Opinión

Carnaval de Viana

Carnaval, carnaval. El cojo grita: ¡lo bailado… bailado!

Tambores en la ciudad, golpeados con frenesí, rompen el aire. Y aquel vestido carmesí, que luce con distinción un barbudo del Potosí. 

Y desfilan con ritmos diferentes, una vieja con bigote, un obispo gordinflón, delicado pitiminí, que reza con fruición y bendice con hisopo de cartón; un guardia civil, un barbero, un peregrino, tres falsas chicas, un soldado portugués, un romano y veinte negros, cantando todo en inglés.

Y este grupo demente, desequilibrado, chiflado, neurasténico, tocado, histérico, alucinado, enajenado…

De manera muy cabal, expresan con su vértigo, que le queda poco tiempo a este mundo tan carnal. Y se oirá para todos, definitiva, la trompeta del final.

Se ríe sin ganas y con ganas. Se golpean las azadas. Bailan todos locos, con disfraces y coloridos flecos, campanillas y esquilones, harina blanca y hormigas rojas…Carne y más carne congelada, subastan en los rincones…

Un cojo grita: ¡Lo bailado… bailado!…Y no estuvo tan mal.

Pero irremediable…nadie podrá pararlo. Y quieras o no quieras… Te parezca bien o mal… El ángel de la corneta y la vieja de la guadaña, llegarán a la tarde de tu vida, y bien cabrones… a la fiesta de tu carnaval.

Así lo describí en el poemario “El corazón de felpa” (2016). Hoy lo traigo, no por una vana fachenda, sino porque un poema ya pronunciado no ha de volver jamás a su carcaj sin que la gente lo aprenda.

Terminado, hace nada, ese tiempo de ternura, estamos ya en éste del carnaval en el que los ruidos, golpes, carrozas, tambores… te hacen penetrar en tu parte terrenal, esa que te hace sentirte vivo, bebiendo el mejor vino y comiendo a dos carrillos la huesuda y gordísima androlla que se abre el pecho para que la comas de arriba abajo, y lo hagas con desparpajo.

Y si preguntas el porqué de tanta harina que se arroja sobre cada vecino y vecina, que se esparce por las calles como una hermosa neblina, vamos a decirte que pintados, todos somos iguales. Seamos ricos o pobres, reyes, alcaldes, autoridades. Gruesos, bajos, altos, o flacos. Muertos y vivos. Se me ocurre que las ánimas de los antiguos así, con harina pintados, si volviesen al carnaval pasarían desapercibidos y estarían por todos los lados. 
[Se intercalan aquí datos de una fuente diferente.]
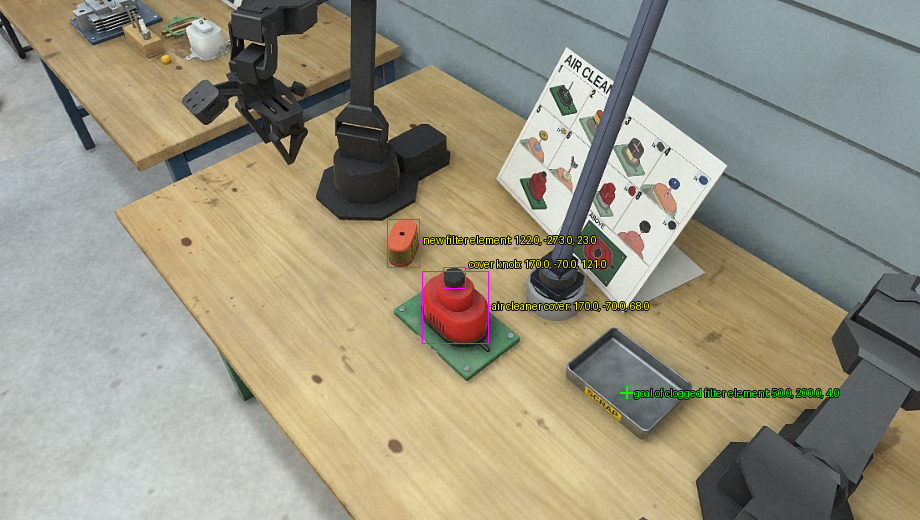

Porque quién puede jurar que aquel o aquella que baila contigo, pongamos un martes de carnaval, no es aquel o aquella de tu pueblo que se fue al otro barrio, hace cuatro, siete, treinta o trescientos años.

Desde más arriba, desde lejos, viene el ruido de los bombos, y el rebato es infernal. El sol se sube como un chico a la torre del homenaje. El estruendo produce primero susto, luego pavor y miedo. Al menos 52 tribus, aquellas de otros tiempos, avanzan por los caminos pedregosos y polvorientos. La sangre corre por las manos de los que golpean los cueros.

De manera muy cabal, expresan con su vértigo, que le queda poco tiempo a este mundo tan carnal. Y se oirá para todos, definitiva, la trompeta del final.

Y cantaremos con Amalia: Si la sangre no me engaña, como engaña la fantasía… diremos con alegría: “Hemos de ir a Viana”.